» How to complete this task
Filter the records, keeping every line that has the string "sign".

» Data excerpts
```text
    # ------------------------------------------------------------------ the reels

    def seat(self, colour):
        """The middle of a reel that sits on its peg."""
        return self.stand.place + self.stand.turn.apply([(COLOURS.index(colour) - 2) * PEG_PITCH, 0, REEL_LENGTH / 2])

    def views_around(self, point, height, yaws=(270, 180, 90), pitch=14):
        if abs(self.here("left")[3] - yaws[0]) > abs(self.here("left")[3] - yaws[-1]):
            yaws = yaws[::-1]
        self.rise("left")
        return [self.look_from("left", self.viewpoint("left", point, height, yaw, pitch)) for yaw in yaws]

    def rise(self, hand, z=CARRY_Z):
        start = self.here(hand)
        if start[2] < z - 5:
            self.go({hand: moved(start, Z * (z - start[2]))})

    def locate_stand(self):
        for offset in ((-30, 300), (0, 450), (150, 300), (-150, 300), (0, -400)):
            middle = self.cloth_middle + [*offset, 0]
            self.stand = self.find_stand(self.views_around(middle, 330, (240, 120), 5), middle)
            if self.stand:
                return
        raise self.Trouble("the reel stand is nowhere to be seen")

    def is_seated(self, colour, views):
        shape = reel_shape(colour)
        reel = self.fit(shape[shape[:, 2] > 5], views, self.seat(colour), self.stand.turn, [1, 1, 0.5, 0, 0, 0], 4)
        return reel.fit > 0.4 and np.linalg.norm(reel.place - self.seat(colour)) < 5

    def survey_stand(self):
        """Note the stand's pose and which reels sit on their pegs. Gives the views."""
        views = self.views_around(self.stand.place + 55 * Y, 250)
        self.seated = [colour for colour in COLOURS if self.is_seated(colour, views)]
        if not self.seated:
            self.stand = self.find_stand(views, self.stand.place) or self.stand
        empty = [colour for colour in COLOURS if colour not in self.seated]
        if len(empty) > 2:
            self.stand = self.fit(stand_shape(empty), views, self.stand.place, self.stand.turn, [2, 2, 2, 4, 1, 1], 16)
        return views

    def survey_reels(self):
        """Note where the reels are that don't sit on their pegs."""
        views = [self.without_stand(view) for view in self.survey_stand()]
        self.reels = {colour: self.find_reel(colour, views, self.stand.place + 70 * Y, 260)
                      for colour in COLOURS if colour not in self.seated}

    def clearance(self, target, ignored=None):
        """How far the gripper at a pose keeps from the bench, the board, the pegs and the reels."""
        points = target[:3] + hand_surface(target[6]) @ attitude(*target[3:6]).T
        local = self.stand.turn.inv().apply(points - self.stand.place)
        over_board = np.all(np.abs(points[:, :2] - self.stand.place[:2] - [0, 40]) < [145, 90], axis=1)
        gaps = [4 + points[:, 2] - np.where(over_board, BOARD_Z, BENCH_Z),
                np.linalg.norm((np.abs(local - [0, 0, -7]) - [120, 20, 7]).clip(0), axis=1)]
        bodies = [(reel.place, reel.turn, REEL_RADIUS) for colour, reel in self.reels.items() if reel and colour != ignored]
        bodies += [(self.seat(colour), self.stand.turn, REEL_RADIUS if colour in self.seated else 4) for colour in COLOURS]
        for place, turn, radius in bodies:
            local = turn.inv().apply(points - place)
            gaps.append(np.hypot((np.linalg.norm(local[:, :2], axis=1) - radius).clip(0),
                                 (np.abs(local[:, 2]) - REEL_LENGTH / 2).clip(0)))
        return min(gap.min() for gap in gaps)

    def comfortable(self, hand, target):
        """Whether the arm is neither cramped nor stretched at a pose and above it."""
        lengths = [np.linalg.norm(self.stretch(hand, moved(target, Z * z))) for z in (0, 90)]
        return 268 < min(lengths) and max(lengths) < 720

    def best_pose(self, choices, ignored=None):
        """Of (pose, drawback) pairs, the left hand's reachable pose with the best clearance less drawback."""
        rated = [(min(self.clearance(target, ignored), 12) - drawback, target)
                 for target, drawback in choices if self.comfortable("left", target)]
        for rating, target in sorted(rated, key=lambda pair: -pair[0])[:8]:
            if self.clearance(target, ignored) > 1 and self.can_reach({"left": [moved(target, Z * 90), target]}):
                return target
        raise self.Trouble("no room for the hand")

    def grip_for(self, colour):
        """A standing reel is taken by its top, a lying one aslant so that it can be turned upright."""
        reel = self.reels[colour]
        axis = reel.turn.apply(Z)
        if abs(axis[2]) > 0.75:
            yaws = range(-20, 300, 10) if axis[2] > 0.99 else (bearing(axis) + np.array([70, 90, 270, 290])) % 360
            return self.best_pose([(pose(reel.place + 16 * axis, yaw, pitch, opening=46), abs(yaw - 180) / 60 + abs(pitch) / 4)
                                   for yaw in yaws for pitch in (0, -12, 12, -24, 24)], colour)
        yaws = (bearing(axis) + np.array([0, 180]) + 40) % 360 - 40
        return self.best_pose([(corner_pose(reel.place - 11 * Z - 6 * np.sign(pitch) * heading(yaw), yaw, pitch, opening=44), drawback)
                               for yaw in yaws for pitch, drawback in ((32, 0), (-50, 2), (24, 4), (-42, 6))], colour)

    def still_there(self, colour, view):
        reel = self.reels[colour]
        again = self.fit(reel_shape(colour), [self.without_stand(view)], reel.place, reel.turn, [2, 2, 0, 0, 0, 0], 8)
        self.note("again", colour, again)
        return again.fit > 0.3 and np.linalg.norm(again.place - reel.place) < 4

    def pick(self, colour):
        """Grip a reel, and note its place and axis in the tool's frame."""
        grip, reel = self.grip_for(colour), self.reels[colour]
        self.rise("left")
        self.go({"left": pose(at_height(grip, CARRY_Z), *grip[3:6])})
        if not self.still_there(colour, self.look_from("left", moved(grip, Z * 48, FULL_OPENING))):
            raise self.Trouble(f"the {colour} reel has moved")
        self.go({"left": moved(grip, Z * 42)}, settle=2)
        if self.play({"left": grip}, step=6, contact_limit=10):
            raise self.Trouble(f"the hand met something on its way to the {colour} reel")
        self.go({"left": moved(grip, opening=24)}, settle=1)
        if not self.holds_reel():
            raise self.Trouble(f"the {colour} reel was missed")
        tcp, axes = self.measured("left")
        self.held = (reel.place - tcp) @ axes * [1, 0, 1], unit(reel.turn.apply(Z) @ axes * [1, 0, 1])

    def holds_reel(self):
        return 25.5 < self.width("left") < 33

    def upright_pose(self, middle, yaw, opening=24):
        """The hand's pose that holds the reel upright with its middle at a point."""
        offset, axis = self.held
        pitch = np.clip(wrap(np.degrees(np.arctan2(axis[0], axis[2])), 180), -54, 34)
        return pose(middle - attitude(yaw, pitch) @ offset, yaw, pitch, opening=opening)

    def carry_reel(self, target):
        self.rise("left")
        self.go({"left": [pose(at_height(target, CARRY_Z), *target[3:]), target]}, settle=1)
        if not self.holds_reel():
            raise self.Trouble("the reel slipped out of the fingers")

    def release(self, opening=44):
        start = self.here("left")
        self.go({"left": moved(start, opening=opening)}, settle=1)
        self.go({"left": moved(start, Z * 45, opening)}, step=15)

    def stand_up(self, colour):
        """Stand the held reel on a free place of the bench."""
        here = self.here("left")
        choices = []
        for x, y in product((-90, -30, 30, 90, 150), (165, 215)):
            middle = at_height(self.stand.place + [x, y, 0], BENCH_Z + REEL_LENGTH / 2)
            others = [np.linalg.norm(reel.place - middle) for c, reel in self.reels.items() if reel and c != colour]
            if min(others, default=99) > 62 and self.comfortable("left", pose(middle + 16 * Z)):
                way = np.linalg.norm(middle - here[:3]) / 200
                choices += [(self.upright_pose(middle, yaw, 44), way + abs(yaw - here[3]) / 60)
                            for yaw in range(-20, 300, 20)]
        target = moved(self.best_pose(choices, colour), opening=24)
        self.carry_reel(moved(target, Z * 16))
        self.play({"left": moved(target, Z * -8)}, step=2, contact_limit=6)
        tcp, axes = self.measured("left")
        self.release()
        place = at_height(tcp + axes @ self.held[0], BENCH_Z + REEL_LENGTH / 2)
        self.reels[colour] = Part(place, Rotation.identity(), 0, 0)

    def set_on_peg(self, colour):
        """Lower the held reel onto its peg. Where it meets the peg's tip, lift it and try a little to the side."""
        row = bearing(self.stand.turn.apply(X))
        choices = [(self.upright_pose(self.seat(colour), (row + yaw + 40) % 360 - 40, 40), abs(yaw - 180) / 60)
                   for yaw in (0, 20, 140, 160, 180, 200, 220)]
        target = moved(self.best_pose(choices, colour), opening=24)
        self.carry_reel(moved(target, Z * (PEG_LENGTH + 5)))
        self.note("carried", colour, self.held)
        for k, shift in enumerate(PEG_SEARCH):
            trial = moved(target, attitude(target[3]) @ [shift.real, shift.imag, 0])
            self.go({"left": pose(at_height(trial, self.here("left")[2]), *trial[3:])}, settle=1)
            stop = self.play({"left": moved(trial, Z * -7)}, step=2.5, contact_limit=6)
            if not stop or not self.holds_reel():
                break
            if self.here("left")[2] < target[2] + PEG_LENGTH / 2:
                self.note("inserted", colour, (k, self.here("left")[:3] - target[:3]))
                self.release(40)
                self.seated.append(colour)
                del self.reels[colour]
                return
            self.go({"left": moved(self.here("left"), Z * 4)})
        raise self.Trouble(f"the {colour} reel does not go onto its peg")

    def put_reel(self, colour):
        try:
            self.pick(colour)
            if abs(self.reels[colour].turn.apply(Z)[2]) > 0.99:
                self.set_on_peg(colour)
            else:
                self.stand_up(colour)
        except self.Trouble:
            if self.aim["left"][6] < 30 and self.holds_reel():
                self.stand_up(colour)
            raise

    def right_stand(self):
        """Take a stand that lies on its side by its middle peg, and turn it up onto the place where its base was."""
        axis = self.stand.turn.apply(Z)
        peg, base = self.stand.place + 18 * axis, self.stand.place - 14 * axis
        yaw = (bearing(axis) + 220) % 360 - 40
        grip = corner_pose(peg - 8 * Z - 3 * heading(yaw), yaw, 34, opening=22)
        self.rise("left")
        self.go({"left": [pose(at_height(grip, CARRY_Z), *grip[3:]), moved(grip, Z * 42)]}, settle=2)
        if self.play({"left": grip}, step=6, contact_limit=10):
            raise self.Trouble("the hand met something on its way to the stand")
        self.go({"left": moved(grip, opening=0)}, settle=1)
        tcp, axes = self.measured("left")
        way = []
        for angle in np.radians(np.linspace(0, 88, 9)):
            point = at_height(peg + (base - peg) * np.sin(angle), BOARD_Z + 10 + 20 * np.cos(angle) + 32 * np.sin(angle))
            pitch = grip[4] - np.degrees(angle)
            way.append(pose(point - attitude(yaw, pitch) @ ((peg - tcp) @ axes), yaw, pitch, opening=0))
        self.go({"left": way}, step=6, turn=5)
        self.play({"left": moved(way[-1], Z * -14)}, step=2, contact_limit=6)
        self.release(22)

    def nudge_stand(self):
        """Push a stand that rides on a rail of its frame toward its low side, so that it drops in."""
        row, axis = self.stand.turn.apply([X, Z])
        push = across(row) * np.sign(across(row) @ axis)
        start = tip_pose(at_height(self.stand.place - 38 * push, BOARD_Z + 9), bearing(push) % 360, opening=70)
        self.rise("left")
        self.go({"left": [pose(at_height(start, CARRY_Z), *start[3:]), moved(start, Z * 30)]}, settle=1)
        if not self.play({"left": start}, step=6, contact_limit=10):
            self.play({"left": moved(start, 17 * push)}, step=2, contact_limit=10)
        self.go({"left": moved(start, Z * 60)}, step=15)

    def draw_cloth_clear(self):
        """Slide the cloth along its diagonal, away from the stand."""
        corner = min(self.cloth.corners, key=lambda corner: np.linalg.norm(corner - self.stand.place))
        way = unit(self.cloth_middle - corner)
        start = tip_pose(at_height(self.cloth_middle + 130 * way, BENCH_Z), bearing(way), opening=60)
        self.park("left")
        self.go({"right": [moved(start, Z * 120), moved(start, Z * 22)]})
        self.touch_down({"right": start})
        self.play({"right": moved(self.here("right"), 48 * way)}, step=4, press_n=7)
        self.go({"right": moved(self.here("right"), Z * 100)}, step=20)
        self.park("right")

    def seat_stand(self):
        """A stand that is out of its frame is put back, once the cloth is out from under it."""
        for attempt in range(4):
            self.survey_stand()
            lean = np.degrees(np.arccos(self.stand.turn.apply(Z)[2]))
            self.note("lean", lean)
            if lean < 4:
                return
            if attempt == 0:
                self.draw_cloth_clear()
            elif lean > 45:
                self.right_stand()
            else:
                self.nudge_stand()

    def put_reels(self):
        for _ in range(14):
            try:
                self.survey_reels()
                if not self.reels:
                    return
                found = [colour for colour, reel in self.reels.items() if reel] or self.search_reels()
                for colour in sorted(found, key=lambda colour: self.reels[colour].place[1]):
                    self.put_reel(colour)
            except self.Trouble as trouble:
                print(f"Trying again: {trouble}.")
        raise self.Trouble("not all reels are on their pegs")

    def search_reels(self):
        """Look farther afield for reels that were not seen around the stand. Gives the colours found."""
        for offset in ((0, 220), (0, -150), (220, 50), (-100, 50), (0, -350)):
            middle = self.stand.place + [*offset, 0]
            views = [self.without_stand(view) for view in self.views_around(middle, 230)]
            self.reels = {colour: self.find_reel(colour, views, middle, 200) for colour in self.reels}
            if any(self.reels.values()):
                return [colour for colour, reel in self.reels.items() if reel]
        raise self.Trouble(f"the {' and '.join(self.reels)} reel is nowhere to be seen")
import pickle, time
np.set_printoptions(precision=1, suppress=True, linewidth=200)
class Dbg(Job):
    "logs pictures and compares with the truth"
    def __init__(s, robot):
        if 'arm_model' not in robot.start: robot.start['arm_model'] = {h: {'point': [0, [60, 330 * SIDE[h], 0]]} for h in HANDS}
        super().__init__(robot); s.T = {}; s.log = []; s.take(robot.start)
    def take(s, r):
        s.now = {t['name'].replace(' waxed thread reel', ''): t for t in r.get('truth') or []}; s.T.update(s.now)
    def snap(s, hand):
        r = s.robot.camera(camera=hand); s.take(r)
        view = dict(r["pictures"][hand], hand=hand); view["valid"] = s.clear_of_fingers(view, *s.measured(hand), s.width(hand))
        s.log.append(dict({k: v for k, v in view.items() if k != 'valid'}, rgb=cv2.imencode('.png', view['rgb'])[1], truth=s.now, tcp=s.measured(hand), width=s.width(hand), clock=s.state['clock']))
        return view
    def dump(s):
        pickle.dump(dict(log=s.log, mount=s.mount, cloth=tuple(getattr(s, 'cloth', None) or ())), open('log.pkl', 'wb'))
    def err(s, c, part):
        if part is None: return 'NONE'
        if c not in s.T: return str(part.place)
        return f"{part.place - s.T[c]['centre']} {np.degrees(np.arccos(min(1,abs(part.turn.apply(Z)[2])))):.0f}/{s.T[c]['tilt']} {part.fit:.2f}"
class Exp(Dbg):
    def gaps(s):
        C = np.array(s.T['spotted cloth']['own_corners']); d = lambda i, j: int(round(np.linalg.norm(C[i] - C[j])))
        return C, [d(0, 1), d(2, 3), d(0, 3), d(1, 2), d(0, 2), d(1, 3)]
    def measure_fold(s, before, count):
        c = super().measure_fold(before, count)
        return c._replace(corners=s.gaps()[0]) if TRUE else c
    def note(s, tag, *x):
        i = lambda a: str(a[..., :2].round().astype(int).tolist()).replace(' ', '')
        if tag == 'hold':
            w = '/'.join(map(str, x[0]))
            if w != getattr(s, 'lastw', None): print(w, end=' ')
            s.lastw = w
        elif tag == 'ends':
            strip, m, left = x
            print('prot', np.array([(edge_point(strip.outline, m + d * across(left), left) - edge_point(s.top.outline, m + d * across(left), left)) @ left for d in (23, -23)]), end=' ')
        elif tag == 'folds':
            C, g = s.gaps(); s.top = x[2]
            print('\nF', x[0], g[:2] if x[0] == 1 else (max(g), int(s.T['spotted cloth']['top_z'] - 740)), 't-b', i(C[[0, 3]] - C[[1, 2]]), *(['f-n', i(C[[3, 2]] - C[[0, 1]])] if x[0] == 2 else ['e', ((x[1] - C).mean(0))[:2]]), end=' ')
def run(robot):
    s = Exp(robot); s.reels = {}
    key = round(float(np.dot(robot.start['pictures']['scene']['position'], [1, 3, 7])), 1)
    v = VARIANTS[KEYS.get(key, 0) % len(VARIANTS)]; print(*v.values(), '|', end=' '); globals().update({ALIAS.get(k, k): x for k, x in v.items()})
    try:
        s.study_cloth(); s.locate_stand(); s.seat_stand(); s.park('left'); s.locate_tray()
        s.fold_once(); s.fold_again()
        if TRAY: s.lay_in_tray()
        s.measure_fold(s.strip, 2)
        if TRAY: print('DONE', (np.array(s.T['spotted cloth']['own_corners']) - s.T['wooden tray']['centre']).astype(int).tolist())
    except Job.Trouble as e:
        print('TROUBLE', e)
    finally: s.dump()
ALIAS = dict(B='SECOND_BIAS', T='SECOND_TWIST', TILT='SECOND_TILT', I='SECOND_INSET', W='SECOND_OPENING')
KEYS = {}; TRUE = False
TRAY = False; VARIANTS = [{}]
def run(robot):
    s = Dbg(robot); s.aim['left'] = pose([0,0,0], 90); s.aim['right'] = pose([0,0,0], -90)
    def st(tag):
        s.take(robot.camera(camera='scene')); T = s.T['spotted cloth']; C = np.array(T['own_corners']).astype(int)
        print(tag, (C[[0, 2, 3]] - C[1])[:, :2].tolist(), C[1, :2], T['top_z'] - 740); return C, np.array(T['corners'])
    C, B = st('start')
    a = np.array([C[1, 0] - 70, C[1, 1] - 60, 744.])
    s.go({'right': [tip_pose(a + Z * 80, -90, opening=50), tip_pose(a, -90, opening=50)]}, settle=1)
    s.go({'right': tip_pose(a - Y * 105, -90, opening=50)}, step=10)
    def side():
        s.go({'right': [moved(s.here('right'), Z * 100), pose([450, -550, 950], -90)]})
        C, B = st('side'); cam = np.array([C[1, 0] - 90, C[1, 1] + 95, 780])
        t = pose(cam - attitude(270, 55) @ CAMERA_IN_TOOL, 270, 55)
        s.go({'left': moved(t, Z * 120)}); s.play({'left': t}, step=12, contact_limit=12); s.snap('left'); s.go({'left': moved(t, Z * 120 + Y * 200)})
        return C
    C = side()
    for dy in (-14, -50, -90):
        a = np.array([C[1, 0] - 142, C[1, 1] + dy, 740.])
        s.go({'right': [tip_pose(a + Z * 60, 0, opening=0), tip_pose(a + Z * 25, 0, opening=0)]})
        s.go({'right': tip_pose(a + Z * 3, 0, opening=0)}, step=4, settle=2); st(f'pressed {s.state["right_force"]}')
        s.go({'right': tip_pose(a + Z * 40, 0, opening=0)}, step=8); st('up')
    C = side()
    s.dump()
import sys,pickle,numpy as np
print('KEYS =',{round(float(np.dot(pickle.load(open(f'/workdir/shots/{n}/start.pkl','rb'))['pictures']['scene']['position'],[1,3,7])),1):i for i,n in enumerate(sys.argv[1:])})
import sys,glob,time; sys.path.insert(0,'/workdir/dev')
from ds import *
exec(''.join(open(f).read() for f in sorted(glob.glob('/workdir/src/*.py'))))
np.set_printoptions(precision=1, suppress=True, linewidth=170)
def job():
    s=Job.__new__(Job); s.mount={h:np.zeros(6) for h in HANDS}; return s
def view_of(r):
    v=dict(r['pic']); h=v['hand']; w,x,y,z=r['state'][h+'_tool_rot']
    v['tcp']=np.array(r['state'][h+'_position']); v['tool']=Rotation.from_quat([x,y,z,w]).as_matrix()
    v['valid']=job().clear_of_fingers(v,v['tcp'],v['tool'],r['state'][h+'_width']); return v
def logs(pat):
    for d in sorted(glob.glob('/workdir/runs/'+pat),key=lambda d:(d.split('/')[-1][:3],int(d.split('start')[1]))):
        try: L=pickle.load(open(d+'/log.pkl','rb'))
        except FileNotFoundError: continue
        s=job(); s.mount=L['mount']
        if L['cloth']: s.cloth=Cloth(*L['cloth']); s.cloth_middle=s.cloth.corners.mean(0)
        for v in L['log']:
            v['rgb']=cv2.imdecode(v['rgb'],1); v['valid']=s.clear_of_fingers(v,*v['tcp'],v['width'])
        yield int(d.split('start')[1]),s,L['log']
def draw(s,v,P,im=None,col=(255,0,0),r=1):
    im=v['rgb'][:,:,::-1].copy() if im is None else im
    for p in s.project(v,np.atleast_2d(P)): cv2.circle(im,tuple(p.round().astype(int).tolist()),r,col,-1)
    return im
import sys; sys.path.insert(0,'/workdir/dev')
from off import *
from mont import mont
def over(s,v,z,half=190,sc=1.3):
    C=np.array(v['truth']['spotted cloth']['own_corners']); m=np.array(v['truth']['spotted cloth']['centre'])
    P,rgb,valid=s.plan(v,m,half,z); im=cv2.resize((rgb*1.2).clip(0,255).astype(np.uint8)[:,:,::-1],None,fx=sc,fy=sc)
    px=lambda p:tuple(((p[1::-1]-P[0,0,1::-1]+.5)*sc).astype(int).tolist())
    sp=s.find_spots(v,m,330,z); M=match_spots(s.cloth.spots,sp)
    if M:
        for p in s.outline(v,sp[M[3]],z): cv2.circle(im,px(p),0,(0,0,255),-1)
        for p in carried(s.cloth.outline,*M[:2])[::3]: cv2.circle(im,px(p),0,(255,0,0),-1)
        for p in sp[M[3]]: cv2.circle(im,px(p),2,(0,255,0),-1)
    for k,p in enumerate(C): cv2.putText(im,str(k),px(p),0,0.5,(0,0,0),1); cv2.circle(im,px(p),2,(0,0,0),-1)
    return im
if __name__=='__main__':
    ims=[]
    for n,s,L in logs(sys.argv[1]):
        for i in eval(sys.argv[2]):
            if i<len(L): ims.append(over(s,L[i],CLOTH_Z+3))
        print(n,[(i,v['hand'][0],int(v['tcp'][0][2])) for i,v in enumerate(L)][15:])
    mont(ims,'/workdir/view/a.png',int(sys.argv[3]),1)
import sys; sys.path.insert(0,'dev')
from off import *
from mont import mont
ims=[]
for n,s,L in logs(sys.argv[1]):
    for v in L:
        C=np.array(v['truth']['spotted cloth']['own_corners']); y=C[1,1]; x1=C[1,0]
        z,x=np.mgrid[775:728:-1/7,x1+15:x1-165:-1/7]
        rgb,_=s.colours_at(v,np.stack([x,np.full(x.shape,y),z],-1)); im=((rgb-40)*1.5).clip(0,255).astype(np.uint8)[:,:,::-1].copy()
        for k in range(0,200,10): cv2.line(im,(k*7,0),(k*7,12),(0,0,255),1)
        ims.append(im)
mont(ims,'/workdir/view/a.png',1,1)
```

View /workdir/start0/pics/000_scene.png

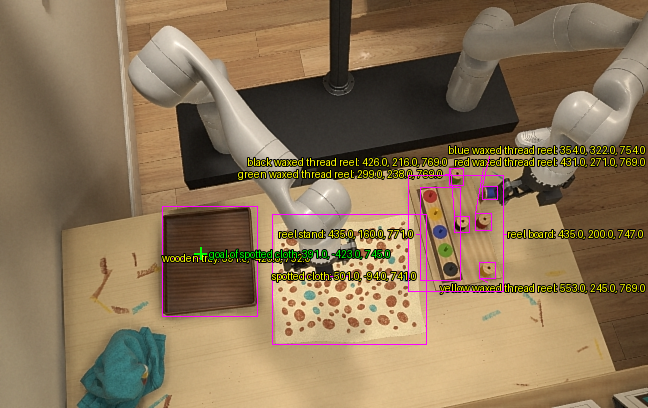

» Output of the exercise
        return self.best_pose([(corner_pose(reel.place - 11 * Z - 6 * np.sign(pitch) * heading(yaw), yaw, pitch, opening=44), drawback)
        push = across(row) * np.sign(across(row) @ axis)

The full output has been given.